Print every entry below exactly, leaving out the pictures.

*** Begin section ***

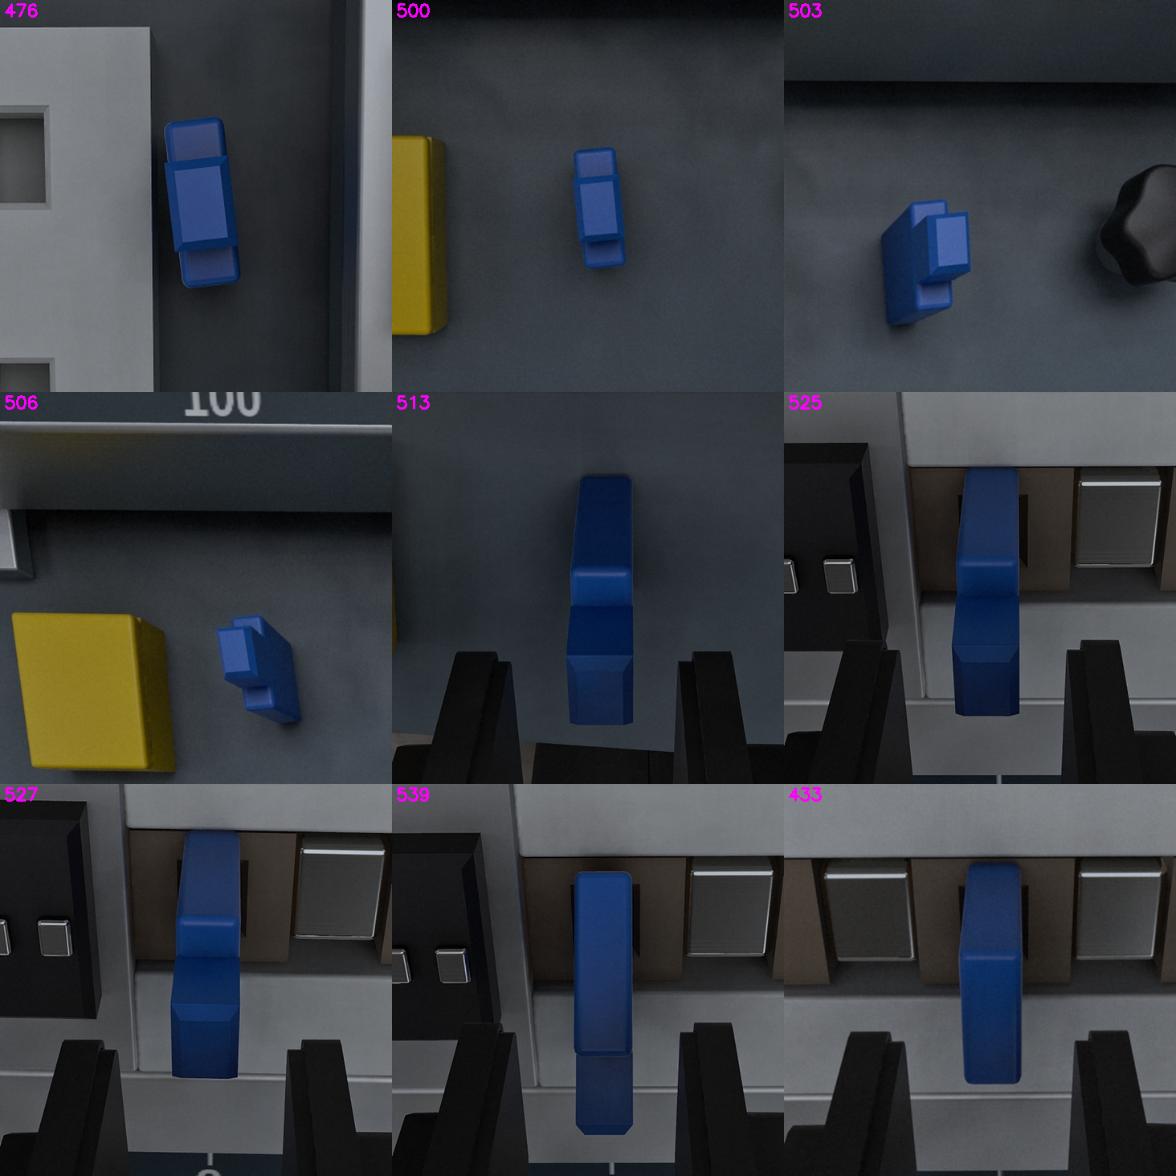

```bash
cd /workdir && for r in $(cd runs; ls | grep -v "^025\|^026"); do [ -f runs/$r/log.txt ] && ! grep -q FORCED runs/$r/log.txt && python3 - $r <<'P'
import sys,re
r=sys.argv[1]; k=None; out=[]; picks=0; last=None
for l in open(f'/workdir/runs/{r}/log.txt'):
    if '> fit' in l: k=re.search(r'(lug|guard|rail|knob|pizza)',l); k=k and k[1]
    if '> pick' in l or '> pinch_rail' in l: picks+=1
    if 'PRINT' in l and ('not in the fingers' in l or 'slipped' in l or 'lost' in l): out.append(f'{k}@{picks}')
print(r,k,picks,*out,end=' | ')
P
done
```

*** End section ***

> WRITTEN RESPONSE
```bash
cd /workdir && for r in $(cd runs; ls | grep -v "^025\|^026"); do [ -f runs/$r/log.txt ] && ! grep -q FORCED runs/$r/log.txt && python3 - $r <<'P'
import sys,re
r=sys.argv[1]; k=None; out=[]; picks=0; last=None
for l in open(f'/workdir/runs/{r}/log.txt'):
    if '> fit' in l: k=re.search(r'(lug|guard|rail|knob|pizza)',l); k=k and k[1]
    if '> pick' in l or '> pinch_rail' in l: picks+=1
    if 'PRINT' in l and ('not in the fingers' in l or 'slipped' in l or 'lost' in l): out.append(f'{k}@{picks}')
print(r,k,picks,*out,end=' | ')
P
done
```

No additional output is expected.